Today, the Hippocratic orthodoxy to do no harm has become optional. In Canada, Holland, and a fifth of American states, doctors are now allowed to kill people who want to be killed. Slippery slope predictions are coming true: not just the terminally ill, but also those with physical disabilities and mental illnesses are choosing to die—and in some cases, being encouraged to die. 

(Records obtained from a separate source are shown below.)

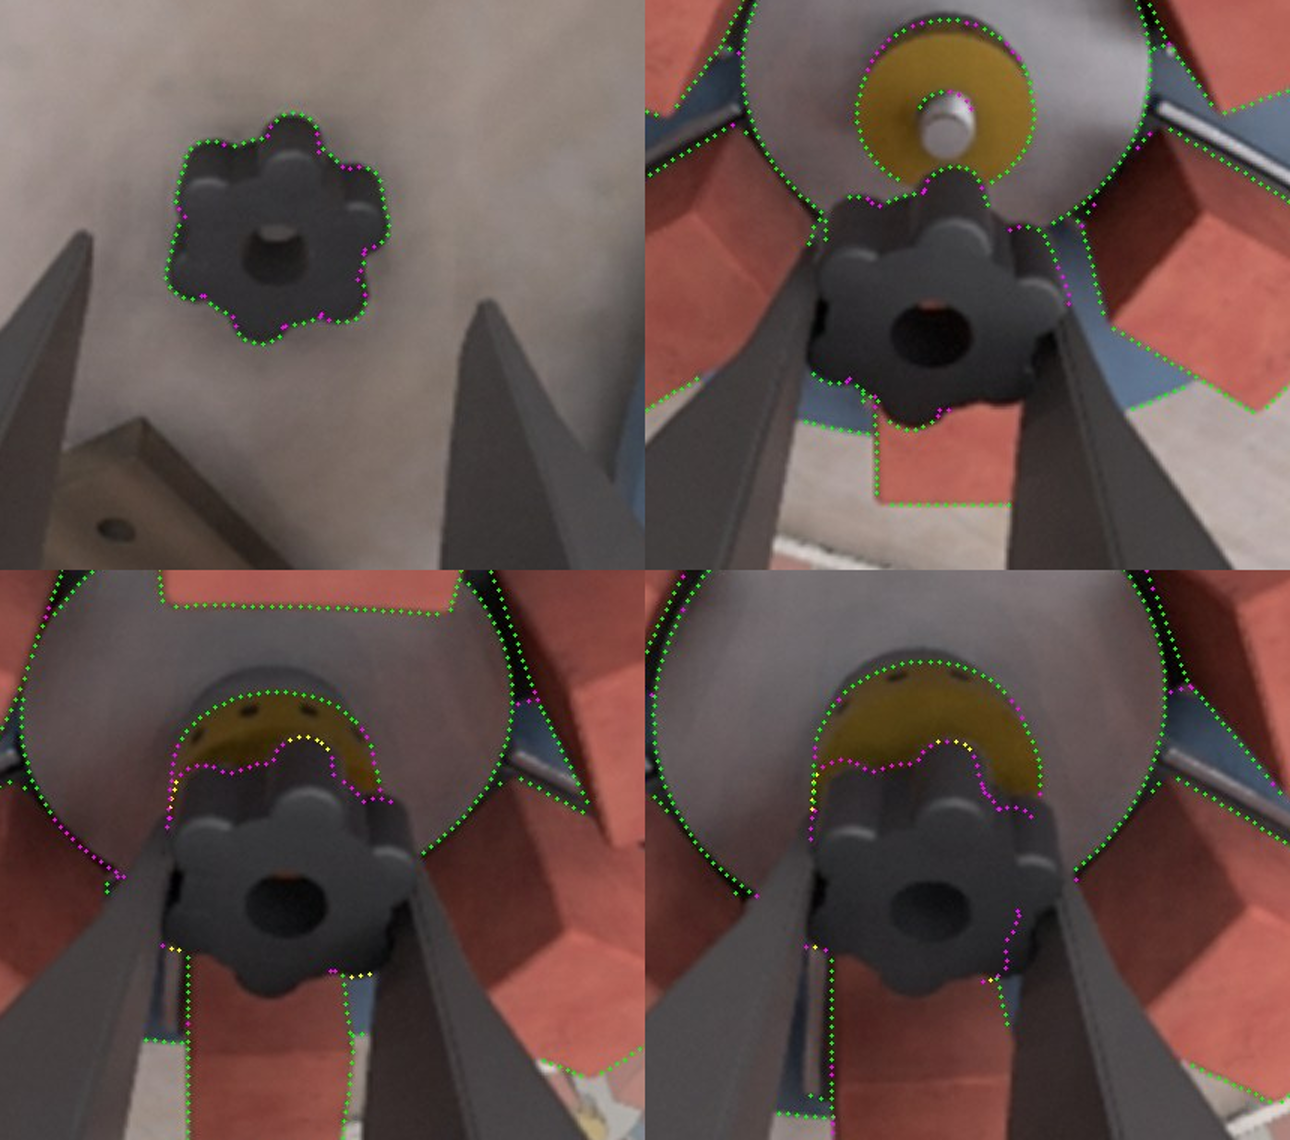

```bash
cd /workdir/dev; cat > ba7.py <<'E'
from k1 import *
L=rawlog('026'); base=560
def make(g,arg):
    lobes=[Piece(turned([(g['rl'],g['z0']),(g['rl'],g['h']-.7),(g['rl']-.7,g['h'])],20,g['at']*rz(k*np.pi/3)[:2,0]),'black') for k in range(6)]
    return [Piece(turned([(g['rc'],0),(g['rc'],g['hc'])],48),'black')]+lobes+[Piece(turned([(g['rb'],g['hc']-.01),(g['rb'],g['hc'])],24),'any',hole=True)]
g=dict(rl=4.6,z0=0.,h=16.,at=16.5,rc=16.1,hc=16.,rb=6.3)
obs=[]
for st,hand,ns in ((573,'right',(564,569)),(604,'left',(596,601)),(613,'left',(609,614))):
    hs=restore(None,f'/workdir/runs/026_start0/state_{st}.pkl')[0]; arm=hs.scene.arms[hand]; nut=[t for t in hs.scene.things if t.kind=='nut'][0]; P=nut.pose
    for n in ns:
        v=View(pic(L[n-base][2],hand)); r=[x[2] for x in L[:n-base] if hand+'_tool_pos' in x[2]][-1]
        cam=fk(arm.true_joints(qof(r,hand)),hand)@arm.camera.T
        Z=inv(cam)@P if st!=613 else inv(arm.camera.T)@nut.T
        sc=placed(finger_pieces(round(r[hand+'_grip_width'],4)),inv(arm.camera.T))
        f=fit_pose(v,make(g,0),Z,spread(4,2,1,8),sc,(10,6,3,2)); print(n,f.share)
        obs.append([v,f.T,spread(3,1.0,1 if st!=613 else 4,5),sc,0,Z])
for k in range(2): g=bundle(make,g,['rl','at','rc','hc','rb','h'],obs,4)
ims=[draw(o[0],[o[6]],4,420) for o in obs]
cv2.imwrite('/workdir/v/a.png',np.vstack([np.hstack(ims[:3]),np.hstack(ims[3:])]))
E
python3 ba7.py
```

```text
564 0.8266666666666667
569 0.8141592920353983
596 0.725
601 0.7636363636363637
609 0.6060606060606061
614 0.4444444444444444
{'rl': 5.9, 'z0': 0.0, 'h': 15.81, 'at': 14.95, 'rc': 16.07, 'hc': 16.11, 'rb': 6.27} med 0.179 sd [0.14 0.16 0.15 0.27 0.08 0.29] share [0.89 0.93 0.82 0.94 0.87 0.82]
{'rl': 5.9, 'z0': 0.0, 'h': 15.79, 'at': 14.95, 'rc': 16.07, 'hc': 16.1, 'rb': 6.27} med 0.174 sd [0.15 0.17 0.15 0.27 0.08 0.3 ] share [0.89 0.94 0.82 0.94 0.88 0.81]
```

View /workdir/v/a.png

As Richard John Neuhaus put it, “where orthodoxy is optional, orthodoxy will sooner or later be proscribed.” Before long, insurance companies will require doctors to recommend “medical aid in dying” (MAID) to patients who pass some quantifiable threshold of suffering. Later, they will refuse to cover life-prolonging and life-improving interventions when patients are past that threshold. Some of these patients won’t be able to leave the hospital, even when they want to (for their own safety). They will be taking up valuable space that could be given to worthier patients. Notice that the old term “medically assisted suicide” has been replaced by “MAID,” which sounds a little nicer at first, until you realize it neither says nor implies anything whatsoever about a patient’s own choices about death and healthcare. 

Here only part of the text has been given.